Retirement Planning Mistakes
Do You Make These Retirement Planning Mistakes?
Retirement planning is usually difficult for a variety of reasons. Some say its equivalent to rolling the dice because retirement may be decades away and you’re forced to make spending assumptions now.
What makes it worse is that if your guess is too far off, it can make a happy and comfortable retirement into one that is a nightmare.
Once you’re already in retirement, it can be very difficult to recover financially if some unforeseen large expense occurs. Some retirees try to find a job to supplement their income, but many others cannot. Either they’re not able physically, or the job market may be cold.
The following categories where un-planned spending generally occurs creates problems for some and blows their budget out the window.
- Helping your family – What do you do if your children or grandchildren get in a financial bind? What if they can’t pay for a needed medical expense? Saying no to them is next to impossible.
If you do say yes, you may have to cut your own expenses in order to help them. It’s a catch 22 at best. One of the common issues is having a grandchild ask you to guarantee his/her private student loan. It all seems so innocent and easy – after all no cash is needed to grant this favor.
But wait, the student graduates, can’t find a job in his degree field, can’t pay the loans and they go into default. You’re not advised by the grandchild because he’s embarrassed or forgets you guaranteed it. Now, you get a letter from the bank demanding full repayment, which can be in the tens of thousands of dollars. This is the retirement nightmare you never want to have. I wrote an article on this topic suggesting steps to take from day one. You can read it here.
- Large unplanned purchases – This is the one area of a budget for retirement planning that usually doesn’t get much attention, or not enough is set aside to cover any emergency. As an example, you may have set up a retirement budget item for traveling by auto to tour the entire country. Your car dies and isn’t worth repairing, and you must buy another one. This can blow a big hole in your budget.
Some retirees may have a large old home where they want to live. The possible emergency repairs that could pop up here are limitless. If you are in this type of retirement, be sure to set aside money to cover this. Some financial planners suggest setting aside 3% of the home’s value each year.

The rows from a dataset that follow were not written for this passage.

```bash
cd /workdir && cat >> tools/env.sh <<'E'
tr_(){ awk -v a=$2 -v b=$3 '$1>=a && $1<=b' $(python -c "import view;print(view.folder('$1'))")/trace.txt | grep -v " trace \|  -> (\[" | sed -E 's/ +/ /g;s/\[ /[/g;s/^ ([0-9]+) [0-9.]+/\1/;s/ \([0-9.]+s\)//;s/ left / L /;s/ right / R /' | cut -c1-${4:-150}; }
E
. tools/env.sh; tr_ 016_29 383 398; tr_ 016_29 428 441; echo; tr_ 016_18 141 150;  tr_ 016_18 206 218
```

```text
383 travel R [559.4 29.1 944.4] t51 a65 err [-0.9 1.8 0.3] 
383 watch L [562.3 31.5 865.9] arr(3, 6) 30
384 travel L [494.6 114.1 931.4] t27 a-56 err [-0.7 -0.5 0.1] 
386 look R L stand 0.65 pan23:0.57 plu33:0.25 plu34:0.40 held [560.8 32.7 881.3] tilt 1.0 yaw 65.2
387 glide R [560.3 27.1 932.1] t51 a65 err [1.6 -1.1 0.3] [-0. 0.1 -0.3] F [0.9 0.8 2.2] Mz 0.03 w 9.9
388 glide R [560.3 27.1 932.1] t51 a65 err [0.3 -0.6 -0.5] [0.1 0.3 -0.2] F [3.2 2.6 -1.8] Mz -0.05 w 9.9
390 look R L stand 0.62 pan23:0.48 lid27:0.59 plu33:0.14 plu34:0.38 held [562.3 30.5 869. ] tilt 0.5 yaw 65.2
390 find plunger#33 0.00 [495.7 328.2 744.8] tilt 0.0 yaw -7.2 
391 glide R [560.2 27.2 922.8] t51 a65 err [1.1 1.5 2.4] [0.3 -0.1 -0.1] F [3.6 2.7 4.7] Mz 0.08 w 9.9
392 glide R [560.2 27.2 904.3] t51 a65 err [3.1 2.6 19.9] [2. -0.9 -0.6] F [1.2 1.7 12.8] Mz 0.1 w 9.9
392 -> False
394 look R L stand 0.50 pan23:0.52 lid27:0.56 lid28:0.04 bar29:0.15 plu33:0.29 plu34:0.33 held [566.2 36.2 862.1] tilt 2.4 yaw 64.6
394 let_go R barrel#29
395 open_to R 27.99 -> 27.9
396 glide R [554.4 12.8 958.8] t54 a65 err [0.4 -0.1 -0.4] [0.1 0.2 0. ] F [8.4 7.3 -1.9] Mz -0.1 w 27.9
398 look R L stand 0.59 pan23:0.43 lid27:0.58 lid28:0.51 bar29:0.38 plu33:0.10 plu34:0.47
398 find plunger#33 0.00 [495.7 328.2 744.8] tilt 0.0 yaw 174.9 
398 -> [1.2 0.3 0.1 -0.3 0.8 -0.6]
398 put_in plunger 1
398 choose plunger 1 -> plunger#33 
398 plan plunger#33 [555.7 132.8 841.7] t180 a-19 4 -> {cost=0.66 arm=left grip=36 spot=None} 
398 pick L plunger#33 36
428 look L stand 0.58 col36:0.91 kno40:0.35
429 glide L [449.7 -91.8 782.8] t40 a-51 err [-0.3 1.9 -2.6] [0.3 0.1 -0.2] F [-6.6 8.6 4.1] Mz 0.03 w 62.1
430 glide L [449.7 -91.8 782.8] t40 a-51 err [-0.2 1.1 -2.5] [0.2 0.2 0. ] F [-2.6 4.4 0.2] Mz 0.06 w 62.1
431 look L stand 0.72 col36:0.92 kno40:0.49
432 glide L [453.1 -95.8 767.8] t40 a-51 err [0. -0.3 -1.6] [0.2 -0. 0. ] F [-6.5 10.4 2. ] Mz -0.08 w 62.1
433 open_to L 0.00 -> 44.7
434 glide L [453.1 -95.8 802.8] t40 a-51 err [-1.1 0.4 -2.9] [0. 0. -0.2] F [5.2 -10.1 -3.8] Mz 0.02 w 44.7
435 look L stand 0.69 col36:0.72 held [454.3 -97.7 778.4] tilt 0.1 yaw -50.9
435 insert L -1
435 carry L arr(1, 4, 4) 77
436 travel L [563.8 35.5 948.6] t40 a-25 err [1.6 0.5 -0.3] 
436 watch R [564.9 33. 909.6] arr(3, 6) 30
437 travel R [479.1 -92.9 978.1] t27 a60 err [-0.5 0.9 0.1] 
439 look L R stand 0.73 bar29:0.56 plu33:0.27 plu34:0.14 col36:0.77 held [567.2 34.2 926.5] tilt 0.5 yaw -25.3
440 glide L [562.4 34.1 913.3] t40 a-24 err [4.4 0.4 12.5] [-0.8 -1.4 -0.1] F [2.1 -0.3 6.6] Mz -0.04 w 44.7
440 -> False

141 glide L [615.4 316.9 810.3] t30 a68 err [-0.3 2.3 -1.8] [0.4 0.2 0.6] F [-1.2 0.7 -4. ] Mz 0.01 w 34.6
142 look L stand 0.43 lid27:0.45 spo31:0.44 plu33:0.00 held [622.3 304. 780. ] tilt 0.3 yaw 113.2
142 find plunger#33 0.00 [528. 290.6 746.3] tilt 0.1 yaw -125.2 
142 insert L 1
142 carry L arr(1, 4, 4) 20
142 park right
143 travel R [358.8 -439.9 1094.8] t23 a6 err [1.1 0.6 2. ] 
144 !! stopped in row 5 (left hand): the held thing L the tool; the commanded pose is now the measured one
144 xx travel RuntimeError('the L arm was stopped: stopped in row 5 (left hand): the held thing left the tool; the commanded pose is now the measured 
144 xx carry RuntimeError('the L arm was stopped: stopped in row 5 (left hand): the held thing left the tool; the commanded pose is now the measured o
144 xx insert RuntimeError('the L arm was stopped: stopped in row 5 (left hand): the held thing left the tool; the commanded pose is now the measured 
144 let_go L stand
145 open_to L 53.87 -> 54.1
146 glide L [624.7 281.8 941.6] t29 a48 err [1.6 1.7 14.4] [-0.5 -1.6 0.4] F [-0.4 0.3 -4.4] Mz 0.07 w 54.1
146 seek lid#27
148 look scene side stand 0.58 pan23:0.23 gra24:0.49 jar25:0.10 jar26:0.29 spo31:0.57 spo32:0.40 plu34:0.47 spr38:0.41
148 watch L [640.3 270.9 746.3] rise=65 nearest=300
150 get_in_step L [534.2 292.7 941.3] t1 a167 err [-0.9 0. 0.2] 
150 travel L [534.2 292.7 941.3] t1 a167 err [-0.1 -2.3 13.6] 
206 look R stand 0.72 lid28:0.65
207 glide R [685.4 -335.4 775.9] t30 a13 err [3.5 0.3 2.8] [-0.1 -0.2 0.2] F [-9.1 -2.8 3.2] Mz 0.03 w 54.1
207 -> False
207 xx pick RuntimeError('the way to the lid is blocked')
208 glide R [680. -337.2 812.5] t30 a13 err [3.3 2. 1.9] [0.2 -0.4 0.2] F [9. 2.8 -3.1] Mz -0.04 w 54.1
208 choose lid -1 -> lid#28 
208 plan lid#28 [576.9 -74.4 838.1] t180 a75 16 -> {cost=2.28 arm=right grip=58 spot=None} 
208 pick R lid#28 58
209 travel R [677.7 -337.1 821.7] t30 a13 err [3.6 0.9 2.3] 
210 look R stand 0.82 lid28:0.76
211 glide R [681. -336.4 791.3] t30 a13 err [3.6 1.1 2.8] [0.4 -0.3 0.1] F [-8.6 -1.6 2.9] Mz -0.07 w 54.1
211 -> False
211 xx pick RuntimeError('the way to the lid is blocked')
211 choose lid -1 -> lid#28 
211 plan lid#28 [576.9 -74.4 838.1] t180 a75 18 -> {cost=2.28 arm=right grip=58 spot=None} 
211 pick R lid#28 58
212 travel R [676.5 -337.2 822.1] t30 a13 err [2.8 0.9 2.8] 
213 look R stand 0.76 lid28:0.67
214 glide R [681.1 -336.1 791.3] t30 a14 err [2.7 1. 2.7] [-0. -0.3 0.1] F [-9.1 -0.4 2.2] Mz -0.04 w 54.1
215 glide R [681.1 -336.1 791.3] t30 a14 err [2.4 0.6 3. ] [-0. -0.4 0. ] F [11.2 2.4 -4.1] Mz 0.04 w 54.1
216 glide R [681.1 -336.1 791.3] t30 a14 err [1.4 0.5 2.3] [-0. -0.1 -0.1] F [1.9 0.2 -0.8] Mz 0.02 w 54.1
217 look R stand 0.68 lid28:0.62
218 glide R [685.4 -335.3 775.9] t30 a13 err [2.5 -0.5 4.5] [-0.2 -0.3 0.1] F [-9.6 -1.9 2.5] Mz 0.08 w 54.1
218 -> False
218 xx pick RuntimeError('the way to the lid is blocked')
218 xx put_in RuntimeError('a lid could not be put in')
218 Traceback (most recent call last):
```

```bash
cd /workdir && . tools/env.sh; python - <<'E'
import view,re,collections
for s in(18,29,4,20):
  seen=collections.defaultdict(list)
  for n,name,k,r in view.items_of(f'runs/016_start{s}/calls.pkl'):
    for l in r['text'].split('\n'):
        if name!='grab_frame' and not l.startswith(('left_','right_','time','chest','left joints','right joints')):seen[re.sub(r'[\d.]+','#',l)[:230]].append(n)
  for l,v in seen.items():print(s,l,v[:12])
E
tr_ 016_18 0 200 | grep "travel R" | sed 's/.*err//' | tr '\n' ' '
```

Don’t be in the situation of having to tap your 401(k) or some other tax-deferred account for a large amount of money to cover an unplanned large purchase. These withdrawals are taxable income and can hurt you by having a larger tax bill, not to mention depleting your retirement account early.
A lot of individuals today are struggling in retirement because they started retirement planning too late or didn’t plan properly. Some enter retirement with a large mortgage and/or credit card bills, and are forced to work, if they are able, well into their 70’s and 80’s.
- Entertainment – Generally, many retired individuals find it hard to believe that their entertainment expenses have risen so sharply. When you realize that working five or six days each week before retirement, there wasn’t much time or energy to play. After retirement, it’s just the opposite, so the expense will rise significantly.
Studies have disclosed that your entertainment expense declines with age. Once past the age of 85, it declined by 60% of those age 65. You may have the time and money, but the energy is almost gone for many.
- Health Care – This is one area where practically all retirees have the most difficulty planning for. Trying to guestimate what insurance premiums will be decades in the future is really rolling the dice. Currently, it’s estimated that it will cost $13,000.00 a year in medical expense for a married couple age 65 to 70.
It breaks down to $1,300.00 for prescription drugs, $8,000.00 for Medicare and supplemental insurance, and about $3,700.00 for out of pocket cost.
A shocking statistic reveals that over 30 million full-time employees are not covered by a retirement plan at work. There are very many others who are self-employed or who work part-time who are not covered either.
At the present time, eight states have mandated that certain employers must withhold a percentage of the employees pay to be deposited in Roth IRA’s. Some of those are already in place & others are being phased in. The employee can opt out if they so choose.
Often times, a financial planner is preparing a plan for a client and it looks rosy until medical costs are factored in – then it doesn’t work. The cost of drugs especially can be a disaster waiting to happen. Drug costs for cancer and other serious maladies can be enormous and sometimes unaffordable.
Even for those retirees who may be affluent, they are surprised to learn that Medicare premiums are higher for those whose adjusted gross income exceeds $170,000.00. Planning for that is necessary as well.
- Long-term care costs – This without a doubt, can be one of the highest unplanned costs for a retiree, and is extremely difficult to plan for. Long-term care insurance policies premiums have skyrocketed due to a miscalculation by insurance companies on the actual cost of care.
Combination policies are now being issued and time will tell if that will be a solution or a band-aid to the high premium cost.
- How long you will live – Another problem for financial planners in estimating retirement costs, is estimating how long the retiree will live. The average 65-year-old is estimated to live until he is 84 and a half years old.
It doesn’t take a high IQ to figure out that you will spend more money the longer you live. Unfortunately, this is one that surprises a lot of people.
Instead of worrying about dying too young, we should be worried about living too long and outliving our retirement money. Retirement planning has never been so hard.